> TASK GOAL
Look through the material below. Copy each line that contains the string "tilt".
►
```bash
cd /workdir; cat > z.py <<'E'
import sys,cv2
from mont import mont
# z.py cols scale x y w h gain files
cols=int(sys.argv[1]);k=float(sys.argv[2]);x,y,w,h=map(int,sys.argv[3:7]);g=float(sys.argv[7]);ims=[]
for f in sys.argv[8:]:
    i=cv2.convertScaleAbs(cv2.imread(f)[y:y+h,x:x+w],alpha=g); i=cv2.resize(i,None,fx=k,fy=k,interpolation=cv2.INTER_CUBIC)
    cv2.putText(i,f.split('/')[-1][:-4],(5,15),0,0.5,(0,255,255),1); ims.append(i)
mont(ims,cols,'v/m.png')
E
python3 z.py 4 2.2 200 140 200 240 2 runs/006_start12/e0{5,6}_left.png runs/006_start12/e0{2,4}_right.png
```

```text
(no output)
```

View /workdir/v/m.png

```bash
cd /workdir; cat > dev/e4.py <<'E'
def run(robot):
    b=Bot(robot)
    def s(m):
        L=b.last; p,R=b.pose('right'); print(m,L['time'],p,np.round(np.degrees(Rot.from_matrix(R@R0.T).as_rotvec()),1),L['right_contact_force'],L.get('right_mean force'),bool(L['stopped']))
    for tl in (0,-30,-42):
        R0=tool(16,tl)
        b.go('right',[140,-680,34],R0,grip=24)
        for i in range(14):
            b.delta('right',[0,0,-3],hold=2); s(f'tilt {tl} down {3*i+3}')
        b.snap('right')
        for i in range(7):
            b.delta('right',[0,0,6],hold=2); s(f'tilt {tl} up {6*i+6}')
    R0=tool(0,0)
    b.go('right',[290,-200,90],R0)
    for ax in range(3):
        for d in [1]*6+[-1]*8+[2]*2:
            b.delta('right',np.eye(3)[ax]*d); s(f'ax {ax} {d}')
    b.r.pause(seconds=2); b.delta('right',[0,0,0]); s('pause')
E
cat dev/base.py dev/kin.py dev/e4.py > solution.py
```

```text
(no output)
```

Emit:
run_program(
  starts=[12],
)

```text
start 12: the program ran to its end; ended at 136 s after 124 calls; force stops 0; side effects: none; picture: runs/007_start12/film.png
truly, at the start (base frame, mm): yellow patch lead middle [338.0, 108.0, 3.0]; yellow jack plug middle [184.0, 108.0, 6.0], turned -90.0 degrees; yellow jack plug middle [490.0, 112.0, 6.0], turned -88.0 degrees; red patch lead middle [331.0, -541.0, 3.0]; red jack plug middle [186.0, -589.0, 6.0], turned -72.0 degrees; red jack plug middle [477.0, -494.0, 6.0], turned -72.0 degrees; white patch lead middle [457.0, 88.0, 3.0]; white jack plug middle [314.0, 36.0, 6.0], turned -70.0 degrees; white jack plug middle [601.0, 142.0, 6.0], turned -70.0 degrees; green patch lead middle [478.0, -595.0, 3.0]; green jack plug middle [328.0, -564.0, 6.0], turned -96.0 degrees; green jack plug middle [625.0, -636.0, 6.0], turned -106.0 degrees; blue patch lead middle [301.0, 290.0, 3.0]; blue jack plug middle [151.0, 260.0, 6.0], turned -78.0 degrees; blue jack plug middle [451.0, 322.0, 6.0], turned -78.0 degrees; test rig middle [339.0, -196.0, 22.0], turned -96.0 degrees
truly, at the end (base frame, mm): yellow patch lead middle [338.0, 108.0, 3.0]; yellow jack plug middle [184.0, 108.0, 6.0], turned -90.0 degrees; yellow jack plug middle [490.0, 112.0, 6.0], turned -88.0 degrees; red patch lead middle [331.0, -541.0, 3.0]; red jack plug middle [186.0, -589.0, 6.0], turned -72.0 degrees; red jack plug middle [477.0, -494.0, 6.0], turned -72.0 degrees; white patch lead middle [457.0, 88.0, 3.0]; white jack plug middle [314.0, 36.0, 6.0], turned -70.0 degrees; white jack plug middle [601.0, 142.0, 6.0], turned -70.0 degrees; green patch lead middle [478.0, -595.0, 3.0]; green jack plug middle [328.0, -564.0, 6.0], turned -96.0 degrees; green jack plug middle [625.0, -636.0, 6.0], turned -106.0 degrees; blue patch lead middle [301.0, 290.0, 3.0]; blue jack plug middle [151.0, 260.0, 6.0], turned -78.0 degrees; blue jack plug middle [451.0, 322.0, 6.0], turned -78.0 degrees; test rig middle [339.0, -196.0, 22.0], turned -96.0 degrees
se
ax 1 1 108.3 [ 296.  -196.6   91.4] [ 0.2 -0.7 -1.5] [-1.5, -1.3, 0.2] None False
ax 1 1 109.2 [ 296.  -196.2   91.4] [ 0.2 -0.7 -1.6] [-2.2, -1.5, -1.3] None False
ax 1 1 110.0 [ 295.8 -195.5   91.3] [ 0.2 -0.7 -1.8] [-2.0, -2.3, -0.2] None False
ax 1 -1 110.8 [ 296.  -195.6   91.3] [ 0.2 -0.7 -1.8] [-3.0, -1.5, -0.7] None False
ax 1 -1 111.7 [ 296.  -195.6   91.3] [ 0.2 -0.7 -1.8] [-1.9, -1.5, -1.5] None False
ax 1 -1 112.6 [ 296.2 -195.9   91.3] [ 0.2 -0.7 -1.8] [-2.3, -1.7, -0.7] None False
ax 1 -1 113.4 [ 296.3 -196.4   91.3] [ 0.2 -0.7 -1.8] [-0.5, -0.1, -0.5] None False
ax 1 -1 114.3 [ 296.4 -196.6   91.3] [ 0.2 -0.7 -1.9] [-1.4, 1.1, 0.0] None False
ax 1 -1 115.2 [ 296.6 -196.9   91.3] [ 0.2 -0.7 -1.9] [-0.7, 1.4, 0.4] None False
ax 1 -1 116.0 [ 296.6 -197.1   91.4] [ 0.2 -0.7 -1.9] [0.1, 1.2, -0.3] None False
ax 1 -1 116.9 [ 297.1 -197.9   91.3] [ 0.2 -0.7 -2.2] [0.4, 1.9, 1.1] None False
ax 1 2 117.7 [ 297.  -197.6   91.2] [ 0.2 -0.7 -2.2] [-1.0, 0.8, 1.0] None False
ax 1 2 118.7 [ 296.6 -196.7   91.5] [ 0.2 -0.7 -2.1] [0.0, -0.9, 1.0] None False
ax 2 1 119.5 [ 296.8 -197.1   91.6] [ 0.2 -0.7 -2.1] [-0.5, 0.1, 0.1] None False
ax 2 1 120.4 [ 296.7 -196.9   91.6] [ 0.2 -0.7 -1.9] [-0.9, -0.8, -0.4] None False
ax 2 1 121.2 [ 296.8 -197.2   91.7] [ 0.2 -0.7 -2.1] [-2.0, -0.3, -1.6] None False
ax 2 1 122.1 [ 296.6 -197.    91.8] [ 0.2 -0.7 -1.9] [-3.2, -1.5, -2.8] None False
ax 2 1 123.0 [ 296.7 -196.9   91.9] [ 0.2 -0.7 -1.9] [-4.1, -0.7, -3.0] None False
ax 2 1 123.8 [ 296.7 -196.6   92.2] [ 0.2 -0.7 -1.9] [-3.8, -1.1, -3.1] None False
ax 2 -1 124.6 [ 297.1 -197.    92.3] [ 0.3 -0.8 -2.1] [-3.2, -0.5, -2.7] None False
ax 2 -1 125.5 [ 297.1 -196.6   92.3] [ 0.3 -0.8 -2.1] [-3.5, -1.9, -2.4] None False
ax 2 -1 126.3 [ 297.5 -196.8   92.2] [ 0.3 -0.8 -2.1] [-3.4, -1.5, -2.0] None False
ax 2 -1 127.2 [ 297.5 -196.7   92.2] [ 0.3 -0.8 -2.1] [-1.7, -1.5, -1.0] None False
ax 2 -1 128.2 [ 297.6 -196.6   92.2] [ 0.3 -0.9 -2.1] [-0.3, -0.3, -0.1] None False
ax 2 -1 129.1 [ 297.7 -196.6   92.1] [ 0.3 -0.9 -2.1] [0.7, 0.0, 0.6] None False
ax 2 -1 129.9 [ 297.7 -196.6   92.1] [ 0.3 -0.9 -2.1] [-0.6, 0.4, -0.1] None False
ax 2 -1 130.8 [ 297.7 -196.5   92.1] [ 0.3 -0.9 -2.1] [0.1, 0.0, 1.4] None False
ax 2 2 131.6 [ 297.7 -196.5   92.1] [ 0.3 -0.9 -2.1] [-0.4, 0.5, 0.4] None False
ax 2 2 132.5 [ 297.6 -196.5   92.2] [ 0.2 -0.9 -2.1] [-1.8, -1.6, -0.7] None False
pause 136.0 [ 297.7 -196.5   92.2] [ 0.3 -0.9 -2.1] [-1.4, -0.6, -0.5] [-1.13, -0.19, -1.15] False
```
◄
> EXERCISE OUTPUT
            b.delta('right',[0,0,-3],hold=2); s(f'tilt {tl} down {3*i+3}')
            b.delta('right',[0,0,6],hold=2); s(f'tilt {tl} up {6*i+6}')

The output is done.